On This Day: PM Harold Wilson makes ‘pound in your pocket’ gaffe as Sterling is devalued

A British Pathé newsreel shows the empty London Stock Exchange on a “black, moneyless” Monday after trading was suspended

On This Day: PM Harold Wilson makes ‘pound in your pocket’ gaffe as Sterling is devalued

November 18: Prime Minister Harold Wilson was forced to devalue the pound on this day in 1967 – sparking one of the greatest political humiliations in British history.

The Labour premier then made the near-fatal gaffe of falsely claiming the 14.3% reduction in Sterling’s worth would not diminish the “pound in your pocket”.

The bombshell – announced at 9.30pm on Saturday after all Sunday newspapers had published their first edition – followed three years of defending the ailing currency.

A British Pathé newsreel shows the empty London Stock Exchange on a “black, moneyless” Monday after trading was suspended.

Instead, panicked City financiers – a notably all-male crowd that included some in bowler hats - gathered in the open air in Throgmorton Street to discuss the news.
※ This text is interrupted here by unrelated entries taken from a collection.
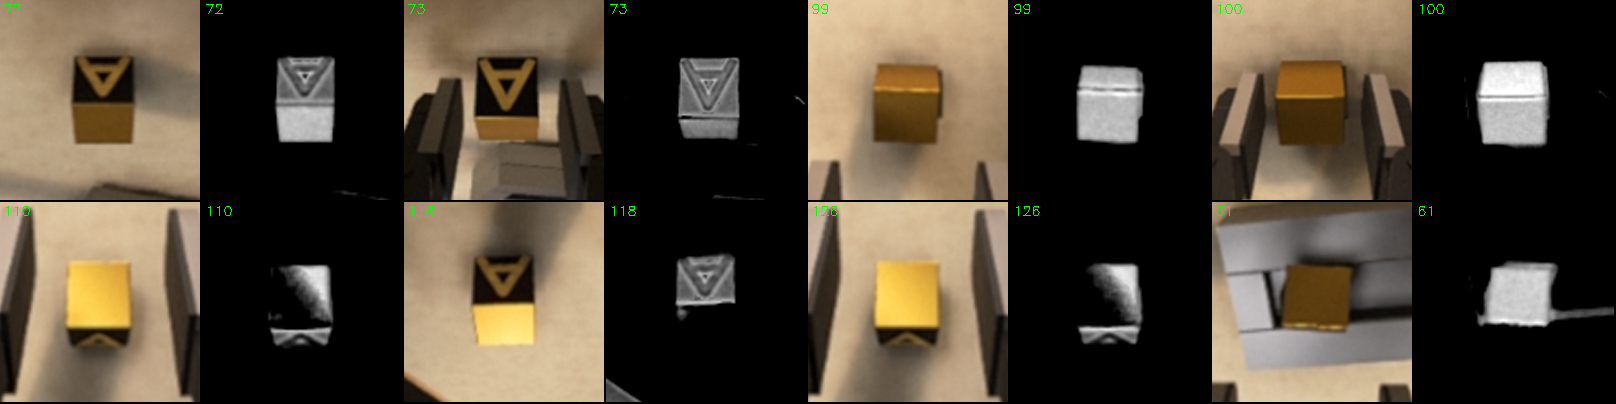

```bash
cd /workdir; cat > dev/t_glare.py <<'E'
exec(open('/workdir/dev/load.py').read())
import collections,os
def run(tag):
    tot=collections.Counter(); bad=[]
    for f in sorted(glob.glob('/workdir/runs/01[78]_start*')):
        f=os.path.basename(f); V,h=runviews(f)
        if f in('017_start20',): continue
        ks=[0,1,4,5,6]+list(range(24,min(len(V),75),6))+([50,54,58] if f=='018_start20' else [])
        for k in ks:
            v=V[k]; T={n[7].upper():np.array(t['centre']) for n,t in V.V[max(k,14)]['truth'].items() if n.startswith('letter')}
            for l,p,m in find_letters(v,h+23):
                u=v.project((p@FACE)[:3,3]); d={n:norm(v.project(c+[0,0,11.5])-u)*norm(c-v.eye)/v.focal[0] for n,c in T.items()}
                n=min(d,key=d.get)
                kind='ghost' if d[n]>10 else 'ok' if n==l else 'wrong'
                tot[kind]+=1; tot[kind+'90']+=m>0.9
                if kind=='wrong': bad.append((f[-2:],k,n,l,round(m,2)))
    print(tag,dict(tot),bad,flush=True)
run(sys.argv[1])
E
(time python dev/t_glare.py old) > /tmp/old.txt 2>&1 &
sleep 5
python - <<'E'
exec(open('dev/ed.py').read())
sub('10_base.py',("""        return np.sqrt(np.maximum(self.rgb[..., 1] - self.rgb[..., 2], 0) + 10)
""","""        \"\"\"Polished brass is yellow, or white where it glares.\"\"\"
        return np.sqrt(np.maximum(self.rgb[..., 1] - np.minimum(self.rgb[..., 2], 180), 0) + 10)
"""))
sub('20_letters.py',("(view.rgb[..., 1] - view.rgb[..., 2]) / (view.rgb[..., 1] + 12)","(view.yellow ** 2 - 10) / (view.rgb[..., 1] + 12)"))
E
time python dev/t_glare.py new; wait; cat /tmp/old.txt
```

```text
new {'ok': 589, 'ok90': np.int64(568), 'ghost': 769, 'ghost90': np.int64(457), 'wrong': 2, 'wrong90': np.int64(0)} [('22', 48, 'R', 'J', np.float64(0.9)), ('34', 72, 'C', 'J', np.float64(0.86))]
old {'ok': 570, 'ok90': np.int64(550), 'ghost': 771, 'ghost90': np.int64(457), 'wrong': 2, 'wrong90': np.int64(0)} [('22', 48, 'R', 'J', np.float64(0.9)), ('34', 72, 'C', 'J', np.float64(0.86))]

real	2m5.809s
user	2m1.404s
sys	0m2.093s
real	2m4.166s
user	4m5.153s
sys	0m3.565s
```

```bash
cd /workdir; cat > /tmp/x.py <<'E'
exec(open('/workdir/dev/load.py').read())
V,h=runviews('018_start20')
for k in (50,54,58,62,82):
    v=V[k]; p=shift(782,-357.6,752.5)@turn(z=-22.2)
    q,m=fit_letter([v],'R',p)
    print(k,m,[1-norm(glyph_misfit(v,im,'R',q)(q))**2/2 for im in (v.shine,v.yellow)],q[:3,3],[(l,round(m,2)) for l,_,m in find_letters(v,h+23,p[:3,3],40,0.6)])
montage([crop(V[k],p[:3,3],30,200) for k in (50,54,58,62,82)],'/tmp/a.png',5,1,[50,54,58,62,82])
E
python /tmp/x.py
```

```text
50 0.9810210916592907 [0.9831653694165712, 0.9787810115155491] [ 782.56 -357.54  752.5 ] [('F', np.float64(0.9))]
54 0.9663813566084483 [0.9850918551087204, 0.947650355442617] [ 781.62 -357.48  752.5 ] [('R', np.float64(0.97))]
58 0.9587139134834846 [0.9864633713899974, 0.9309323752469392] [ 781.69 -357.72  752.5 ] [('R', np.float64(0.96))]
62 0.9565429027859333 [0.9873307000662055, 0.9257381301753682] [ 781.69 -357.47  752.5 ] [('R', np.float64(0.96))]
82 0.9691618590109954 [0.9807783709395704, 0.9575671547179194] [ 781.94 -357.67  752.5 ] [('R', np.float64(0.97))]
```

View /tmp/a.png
The devaluation triggered the resignation of Chancellor James Callaghan and trepidation as far away as New Zealand.

Yet with a mixture of deft handling and a lot of luck Wilson managed to hold on to his job – although, despite rising polls, he narrowly lost the 1970 general election.

At the root of the crisis was Britain’s ailing economy along with heavy debts and an £800million budget deficit wracked up by the previous 13-year Tory administration.

The UK also suffered an increasing trade deficit – meaning its imports outstripped exports – which was hugely worrying for a supposed manufacturing giant.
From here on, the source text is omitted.